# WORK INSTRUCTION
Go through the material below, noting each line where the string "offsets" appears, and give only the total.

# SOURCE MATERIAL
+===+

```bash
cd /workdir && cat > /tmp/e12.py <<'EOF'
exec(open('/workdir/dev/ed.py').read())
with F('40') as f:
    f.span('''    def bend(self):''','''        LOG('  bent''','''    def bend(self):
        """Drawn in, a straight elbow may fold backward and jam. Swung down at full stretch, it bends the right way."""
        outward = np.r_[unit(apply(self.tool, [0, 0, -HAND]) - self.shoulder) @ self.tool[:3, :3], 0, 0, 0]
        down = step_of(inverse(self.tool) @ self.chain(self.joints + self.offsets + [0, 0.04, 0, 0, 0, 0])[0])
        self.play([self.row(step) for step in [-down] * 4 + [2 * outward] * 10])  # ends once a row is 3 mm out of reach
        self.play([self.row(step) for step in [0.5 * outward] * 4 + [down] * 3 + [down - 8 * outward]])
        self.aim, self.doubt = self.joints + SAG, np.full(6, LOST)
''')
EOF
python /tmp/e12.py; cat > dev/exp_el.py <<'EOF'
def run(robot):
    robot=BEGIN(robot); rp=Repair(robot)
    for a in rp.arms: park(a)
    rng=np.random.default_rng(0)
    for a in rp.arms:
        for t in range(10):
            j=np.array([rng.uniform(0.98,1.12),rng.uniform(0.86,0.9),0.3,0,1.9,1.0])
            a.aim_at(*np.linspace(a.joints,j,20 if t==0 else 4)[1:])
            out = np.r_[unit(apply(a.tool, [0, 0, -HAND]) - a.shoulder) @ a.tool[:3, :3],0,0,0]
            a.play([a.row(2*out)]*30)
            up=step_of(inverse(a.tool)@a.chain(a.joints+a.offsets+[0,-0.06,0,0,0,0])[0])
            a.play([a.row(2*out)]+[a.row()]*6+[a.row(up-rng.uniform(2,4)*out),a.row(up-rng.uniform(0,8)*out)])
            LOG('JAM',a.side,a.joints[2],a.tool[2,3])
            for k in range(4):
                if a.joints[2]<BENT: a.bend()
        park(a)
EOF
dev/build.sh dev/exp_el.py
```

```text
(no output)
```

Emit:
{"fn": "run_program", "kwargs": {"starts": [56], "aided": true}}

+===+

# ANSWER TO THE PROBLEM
2